6.愛情至上

水已經沒到了我的脖子,蘇麗瑤泰比我高很多,水也到了她的肩膀,她忽然問道:“你說有必要為了多活幾分鐘而造下殺孽嗎?”我有些理虧,低下了頭。蘇麗瑤泰忽然間一拳打在我的喉嚨上,膝蓋頂住我的肚子,另一只手卸下了我後腰的手槍。我雖然知道她絕對不是一個嬌滴滴的女人,但是沒想到她這麼厲害。我痛得暈頭轉向,連氣都喘不上來,蘇麗瑤泰的聲音似乎從很遠的地方飄來,“我絕對有必要。”我忽然靈光一閃,嘶啞著嗓子說:“其實我們可以這樣,你浮在我上面,在你身體允許的前提下,跟我上上下下的週轉一下,說不定沒必要這樣。”蘇麗瑤泰用槍指著我的額頭說:“我可冒不起這風險,萬一你浮上去不肯下來,萬一你在下面死死地抓著我的腳呢?”我說:“我們一起掉下來,只有你活著,你脫不了干係!”她竟然這樣!雖然我也動過壞心眼兒,但是卻沒這麼狠辣,我知道不可能讓她心軟,只能利用她的虛榮心和情理。蘇麗瑤泰說:“我哪知道你去哪了,我不說,誰會知道你在這裡,昭昭嗎?”

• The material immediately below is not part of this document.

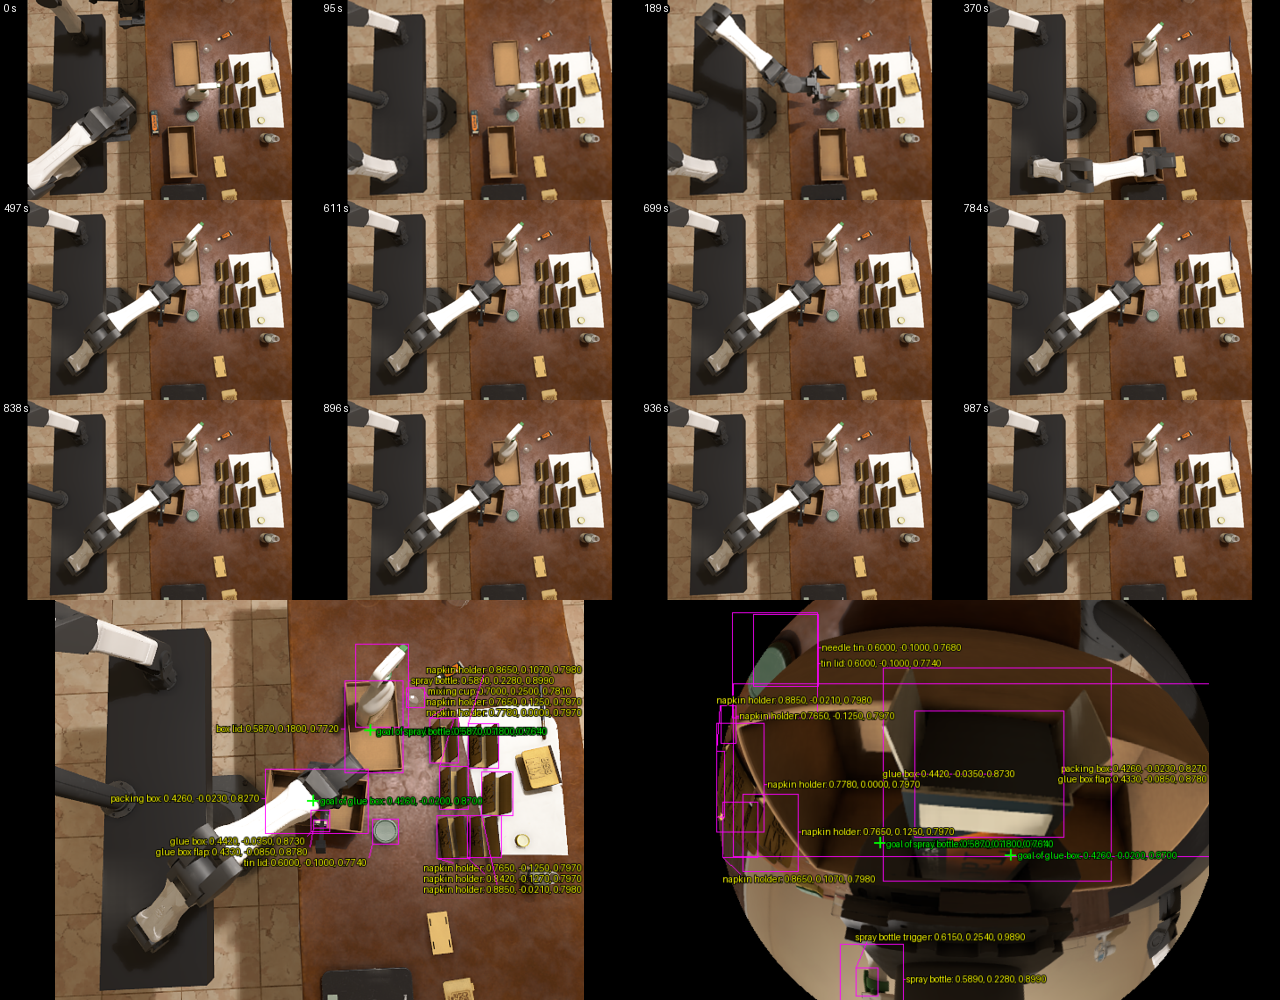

她扣動了扳機,我說:“如果他們找不到我,萬一就想到了這口井,鑽了進來,發現了我的屍體,額頭上還有一顆子彈,不好意思,這把槍至少這些人裡只有我有,我這人也不像是能自殺的……”蘇麗瑤泰說:“我還是太善良,本想讓你毫無痛苦的死去,”她忽然猛擊我的肚子,把我的腦袋壓進了水中,接著說:“我十八歲嫁給王子,王子是西蘭侍衛長,每天都要訓練士兵,自己也要練習,我不想只有晚上的時候才能見到他,就經常陪著他鍛鍊,現在,其實他都不知道,我甚至比他最得意的手下都要能打,而且更加的心狠手辣……”我在水裡掙扎,但是我根本不是蘇麗瑤泰的對手,她的聲音愈發的飄渺了,我的眼睛突突的直跳,鼻腔裡全都是辛辣的感覺,耳膜爆鳴,似乎聽到了狗叫聲。蘇麗瑤泰忽然鬆開了手,大喊道:“王子,我在這裡,快來救我啊。”我立刻爬出水裡,不知道抓住了什麼,呼呼地喘氣,還不停的咳嗽,定了定眼神,才看到竟然趴在了蘇麗瑤泰身上。

昭仁在上面喊道:“我把繩子放下去,拉你上來。”蘇麗瑤泰喊道:“秦小姐和我在一起,誰都要淹沒過我們了。”我甚是詫異,昭仁說:“你們倆一起抓著繩子,我能拉動!”一根繩子從上面垂了下來。我捂著胸口說:“多謝你不殺人滅口之恩,你先上,請。”蘇麗瑤泰說:“在王子的眼中,我是這個世界上最好的女人。而且我比你高。”我也沒客氣,立刻就抓住了繩子往上攀登,我怕蘇麗瑤泰一抽風想起來該殺我滅口了,我喊道:“先別往上拽繩子,你老婆還沒上來呢!”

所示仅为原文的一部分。